"A Elite do Atraso" é obra de autoria de Jessé Souza, professor da Universidade Federal do ABC e estudioso profundo da realidade brasileira. A ênfase maior desse livro é no período de 2016 a 2017, sem prejuízo de abordagem maior da história do Brasil.
Vou reproduzir aqui neste Blog trechos importantes da análise promovida pelo autor que vale a pena, e muito, ser seriamente estudada e profundamente refletida por todos nós.
Vamos a uma das citações muito importante, ou talvez a mais delas, pgs. 209 a 214:
"Normalizando a exceção: o conluio entre a grande mídia a a Lava Jato
No dia 17 de junho de 2017, arrisquei uma olhada no programa Painel, comandado por William Waack na GloboNews. Foi a mais perfeita introdução a esta conclusão do livro que eu poderia imaginar. Waack propõe a seus convidados a análise da conjuntura política nacional com base na crise entre os poderes da República. A partir daí, cada um se esmera na análise de qual poder estaria invadindo a seara alheia. O mais importante, como sempre acontece na vida, no entanto, seria aquilo que não foi perguntado e, portanto, que não poderia ter sido respondido: seria perguntar quem mais ajudou para que a bagunça institucional entre os poderes e a crise atual do Brasil atingisse tamanhas proporções?

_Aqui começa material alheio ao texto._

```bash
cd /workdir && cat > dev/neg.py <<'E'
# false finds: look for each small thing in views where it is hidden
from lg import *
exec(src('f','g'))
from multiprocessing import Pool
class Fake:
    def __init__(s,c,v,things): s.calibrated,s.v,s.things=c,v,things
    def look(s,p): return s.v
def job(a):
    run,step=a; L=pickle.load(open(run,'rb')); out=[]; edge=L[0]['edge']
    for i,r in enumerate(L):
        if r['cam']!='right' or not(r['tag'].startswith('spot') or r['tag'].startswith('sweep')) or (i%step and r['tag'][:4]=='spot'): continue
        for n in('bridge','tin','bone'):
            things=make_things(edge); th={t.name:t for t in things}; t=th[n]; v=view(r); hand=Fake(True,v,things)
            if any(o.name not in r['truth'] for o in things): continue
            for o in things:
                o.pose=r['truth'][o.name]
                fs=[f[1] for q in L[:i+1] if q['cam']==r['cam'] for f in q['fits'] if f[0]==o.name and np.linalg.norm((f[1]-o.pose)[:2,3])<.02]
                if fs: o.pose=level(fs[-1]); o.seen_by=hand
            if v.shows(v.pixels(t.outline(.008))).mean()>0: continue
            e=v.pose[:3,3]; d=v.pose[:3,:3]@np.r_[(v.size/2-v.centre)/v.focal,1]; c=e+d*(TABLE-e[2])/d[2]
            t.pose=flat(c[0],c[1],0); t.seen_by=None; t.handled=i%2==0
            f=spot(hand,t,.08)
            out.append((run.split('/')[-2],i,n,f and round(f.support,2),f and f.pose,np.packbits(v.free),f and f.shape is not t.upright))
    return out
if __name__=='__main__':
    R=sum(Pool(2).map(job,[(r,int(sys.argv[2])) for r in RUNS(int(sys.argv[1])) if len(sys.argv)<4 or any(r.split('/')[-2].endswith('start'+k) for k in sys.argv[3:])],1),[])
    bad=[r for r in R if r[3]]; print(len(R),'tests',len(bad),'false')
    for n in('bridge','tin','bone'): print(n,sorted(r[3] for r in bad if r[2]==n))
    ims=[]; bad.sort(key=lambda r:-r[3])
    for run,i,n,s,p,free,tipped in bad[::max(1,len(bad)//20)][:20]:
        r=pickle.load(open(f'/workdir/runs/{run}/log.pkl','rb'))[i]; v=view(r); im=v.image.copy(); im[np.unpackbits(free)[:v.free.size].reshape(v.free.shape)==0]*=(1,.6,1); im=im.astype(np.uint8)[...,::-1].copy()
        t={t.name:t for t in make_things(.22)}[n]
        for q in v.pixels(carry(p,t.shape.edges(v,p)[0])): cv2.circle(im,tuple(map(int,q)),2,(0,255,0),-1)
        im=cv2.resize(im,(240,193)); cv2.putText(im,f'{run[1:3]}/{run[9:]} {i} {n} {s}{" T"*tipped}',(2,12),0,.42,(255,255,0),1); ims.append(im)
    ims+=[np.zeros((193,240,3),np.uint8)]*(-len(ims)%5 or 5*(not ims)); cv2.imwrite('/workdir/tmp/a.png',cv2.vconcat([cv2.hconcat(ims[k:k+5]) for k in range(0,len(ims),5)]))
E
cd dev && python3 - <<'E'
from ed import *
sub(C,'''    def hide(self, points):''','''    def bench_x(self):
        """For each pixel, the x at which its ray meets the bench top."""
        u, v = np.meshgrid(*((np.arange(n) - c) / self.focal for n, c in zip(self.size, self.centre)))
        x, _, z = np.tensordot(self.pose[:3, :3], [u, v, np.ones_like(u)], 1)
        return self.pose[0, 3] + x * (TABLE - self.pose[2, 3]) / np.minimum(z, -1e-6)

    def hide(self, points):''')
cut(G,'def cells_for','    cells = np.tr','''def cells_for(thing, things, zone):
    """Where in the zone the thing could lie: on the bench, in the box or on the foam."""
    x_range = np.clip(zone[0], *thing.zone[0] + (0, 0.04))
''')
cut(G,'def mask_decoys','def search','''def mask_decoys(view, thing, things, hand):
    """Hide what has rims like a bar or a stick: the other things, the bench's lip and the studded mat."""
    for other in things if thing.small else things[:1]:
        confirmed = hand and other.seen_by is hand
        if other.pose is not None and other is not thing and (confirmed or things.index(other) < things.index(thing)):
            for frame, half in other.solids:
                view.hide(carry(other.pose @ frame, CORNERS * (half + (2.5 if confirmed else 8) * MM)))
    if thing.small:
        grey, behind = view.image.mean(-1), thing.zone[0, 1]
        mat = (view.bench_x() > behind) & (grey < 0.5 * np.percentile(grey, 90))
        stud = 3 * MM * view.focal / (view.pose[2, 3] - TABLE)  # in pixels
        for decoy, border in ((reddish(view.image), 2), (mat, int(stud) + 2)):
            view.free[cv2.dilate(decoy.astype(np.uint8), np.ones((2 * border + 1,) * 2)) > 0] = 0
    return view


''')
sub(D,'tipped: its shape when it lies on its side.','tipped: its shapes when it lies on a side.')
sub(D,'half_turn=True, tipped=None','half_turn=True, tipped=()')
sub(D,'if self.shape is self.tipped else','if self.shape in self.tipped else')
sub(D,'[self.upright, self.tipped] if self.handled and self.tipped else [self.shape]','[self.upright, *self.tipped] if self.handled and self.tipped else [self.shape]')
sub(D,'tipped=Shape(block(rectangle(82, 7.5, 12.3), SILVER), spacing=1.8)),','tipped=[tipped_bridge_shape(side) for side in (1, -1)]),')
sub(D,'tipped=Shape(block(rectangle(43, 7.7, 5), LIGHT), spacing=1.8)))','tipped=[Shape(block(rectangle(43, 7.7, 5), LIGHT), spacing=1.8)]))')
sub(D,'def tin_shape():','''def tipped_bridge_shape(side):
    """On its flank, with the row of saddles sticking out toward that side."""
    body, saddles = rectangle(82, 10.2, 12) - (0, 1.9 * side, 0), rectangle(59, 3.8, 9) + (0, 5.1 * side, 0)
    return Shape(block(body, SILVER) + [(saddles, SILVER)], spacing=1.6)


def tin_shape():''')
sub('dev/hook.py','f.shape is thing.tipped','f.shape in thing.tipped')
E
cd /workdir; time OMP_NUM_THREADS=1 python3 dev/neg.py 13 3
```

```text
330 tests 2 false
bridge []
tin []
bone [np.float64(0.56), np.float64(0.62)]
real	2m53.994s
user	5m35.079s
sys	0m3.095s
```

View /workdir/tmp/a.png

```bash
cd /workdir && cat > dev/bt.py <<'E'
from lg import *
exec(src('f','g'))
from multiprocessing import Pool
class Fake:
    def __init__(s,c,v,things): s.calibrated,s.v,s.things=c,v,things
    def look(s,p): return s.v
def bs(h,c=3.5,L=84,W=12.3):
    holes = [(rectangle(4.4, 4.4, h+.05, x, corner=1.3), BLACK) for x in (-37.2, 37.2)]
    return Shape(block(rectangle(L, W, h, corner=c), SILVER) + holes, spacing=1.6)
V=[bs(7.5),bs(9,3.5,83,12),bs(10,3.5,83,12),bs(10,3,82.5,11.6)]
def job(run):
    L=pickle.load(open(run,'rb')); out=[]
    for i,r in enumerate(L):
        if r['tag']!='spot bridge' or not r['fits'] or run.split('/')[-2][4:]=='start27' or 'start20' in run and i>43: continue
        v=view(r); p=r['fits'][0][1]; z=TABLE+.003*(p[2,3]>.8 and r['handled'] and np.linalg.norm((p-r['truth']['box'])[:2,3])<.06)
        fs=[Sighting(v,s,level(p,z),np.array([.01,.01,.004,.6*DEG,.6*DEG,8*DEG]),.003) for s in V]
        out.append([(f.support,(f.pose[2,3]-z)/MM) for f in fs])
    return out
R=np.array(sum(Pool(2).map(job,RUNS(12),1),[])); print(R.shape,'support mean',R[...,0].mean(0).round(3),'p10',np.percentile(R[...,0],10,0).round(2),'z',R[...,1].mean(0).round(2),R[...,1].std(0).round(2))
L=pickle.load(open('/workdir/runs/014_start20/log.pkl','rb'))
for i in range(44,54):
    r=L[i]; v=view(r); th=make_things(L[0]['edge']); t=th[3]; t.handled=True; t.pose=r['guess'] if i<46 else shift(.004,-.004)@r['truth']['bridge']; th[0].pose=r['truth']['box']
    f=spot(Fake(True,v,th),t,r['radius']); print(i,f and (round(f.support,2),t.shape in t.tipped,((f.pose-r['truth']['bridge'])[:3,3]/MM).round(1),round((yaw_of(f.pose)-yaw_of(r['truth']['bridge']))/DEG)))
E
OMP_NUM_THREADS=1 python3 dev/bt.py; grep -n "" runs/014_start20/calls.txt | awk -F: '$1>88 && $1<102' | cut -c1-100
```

Pus-me, então, naquela posição que certamente o leitor também já deve ter se posto em diferentes ocasiões: e se eu estivesse lá respondendo às questões erradas montadas no perverso teatrinho global para fazer as pessoas de imbecis? Ninguém.nasce imbecil, mas podemos ser feitos de imbecis, e a Rede Globo se especializou nesse trabalho. Bem, eu teria aproveitado cada segundo para desmontar a farsa para milhões, o que garante que jamais seria convidado para coisas assim pelo resto da vida na Globo. Eu teria respondido que quem mais contribuiu para a crise atual, tanto a econômica quanto a política, assim como também para a própria crise entre os poderes, foi a própria Globo, juntamente com toda a grande mídia, que ela comanda ao construir a pauta da mídia como um todo. Teríamos de começar por analisar seu papel no golpe e no pós-golpe, portanto, já que todo o descalabro foi efeito em consequência da mentira midiaticamente produzida. Seria interessante saber o que o jornalista William Waack faria: interromperia o programa? Faria de conta que não existo? Bem, deve ser por isso que ele só convida quem pensa como ele.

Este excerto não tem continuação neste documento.